The controversy is rekindling censorship debates within the art sphere. It’s a contentious issue—Hong Kong’s newly opened M+ museum removed three politically themed works by artists whose views oppose mainland China. The island’s status as a semi-autonomous region has cemented it as an arts destination, but a 2020 security law that gave Beijing the power to curtail any expression deemed “anti-government” stoked censorship concerns. The political developments have called into question the M+ museum’s mission to be a cultural bridge between China and the West. This past year, a traveling retrospective of Philip Guston’s paintings that depict Ku Klux Klan members sparked backlash when four institutions chose to postpone the show so “the message of social and racial justice” within his work “can be more clearly interpreted.”

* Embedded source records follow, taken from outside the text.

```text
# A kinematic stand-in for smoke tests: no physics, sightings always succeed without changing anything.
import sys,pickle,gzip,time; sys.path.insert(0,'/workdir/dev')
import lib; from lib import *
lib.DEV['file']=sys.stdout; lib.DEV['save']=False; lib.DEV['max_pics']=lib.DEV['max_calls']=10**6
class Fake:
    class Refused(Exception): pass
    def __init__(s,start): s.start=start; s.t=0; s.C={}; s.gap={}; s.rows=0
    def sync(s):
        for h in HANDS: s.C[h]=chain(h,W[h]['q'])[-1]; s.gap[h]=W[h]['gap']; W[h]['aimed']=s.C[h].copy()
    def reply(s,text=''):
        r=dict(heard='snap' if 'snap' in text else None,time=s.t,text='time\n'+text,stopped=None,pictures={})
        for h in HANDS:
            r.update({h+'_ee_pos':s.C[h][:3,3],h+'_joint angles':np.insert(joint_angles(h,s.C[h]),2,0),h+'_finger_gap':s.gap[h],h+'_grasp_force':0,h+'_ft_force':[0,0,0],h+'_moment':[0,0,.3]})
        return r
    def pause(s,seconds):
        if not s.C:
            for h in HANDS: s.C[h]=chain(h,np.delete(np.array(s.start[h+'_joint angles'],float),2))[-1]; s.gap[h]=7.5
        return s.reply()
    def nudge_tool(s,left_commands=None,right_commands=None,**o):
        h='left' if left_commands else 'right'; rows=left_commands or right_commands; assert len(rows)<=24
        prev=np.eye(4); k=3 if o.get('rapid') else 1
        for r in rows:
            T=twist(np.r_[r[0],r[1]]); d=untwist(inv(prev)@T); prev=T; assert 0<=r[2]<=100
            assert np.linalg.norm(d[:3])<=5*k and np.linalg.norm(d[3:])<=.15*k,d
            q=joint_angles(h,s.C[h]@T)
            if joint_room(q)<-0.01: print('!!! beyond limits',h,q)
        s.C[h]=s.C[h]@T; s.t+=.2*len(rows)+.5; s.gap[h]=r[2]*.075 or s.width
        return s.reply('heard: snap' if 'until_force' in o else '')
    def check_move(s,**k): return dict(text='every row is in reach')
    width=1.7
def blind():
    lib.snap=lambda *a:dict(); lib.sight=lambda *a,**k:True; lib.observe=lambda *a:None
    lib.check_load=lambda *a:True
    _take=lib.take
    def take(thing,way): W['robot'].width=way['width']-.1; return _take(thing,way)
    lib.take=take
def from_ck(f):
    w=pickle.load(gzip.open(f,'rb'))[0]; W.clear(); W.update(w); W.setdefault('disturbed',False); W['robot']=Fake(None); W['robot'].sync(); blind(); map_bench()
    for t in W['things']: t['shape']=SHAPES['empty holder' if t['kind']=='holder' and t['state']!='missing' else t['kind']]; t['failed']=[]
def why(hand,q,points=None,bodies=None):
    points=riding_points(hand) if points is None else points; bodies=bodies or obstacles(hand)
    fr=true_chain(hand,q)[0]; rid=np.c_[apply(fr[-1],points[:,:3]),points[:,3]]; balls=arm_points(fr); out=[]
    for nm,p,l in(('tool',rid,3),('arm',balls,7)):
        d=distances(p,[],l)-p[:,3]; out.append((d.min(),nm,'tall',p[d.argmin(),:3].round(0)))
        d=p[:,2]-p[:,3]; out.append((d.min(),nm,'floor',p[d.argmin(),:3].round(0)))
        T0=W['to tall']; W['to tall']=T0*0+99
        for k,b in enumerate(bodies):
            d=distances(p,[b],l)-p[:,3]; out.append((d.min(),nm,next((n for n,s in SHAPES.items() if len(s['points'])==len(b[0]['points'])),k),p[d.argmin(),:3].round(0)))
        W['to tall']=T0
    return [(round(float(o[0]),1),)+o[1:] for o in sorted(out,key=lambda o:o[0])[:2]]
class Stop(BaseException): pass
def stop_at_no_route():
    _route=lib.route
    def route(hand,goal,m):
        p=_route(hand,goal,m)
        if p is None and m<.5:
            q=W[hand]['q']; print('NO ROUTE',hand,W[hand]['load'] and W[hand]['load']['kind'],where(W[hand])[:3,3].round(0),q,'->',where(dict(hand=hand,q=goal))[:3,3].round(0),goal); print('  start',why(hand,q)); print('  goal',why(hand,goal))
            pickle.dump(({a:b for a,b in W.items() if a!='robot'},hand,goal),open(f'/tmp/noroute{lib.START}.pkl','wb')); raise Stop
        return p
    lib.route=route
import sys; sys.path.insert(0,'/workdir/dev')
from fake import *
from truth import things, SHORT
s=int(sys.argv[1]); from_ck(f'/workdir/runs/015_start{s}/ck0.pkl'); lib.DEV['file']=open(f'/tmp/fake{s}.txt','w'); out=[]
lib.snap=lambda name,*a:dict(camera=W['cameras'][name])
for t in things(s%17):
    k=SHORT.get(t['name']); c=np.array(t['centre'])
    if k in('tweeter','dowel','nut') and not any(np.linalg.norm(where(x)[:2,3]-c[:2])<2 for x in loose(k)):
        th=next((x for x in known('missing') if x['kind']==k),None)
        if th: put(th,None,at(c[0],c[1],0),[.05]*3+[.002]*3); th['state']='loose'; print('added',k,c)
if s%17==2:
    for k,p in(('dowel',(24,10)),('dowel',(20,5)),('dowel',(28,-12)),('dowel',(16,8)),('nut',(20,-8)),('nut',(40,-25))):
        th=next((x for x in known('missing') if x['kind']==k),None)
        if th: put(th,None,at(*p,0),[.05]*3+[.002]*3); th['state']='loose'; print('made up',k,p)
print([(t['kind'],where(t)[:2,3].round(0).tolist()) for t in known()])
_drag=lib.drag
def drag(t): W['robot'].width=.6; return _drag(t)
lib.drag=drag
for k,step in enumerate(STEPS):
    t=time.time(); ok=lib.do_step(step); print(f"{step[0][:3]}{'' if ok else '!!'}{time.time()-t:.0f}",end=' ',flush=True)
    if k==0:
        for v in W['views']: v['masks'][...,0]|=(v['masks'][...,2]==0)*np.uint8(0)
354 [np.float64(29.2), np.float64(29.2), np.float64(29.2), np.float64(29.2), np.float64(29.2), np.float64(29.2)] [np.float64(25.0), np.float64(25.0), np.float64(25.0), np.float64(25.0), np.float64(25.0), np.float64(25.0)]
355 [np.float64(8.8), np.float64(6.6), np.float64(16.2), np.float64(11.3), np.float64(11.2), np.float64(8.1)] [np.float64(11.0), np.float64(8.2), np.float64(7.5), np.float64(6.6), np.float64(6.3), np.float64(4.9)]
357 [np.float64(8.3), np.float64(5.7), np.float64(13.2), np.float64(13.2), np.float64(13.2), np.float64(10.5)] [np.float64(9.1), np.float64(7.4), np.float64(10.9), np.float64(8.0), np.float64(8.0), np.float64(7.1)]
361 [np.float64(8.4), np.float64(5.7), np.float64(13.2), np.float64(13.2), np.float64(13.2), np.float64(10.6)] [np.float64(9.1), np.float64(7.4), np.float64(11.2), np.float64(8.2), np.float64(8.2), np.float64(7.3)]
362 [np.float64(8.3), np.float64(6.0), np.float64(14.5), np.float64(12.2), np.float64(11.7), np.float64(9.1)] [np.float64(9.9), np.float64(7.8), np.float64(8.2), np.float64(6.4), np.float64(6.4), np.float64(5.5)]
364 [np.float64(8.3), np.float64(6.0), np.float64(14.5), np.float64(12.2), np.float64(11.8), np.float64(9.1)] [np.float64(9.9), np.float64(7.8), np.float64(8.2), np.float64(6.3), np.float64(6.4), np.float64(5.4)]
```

As far as Documenta is concerned, it’s obvious why Germany would be hyper-sensitive to a government-sponsored exhibition showcasing artwork deemed to be antisemitic. Its stilted removal suggests that organizers may not have had a plan in place should these issues arise—and seems to oppose Ruangrupa’s ethos of facilitating cultural and political dialogue. As Noam Chomsky once said, “If we don’t believe in freedom of expression for people we despise, we don’t believe in it at all.”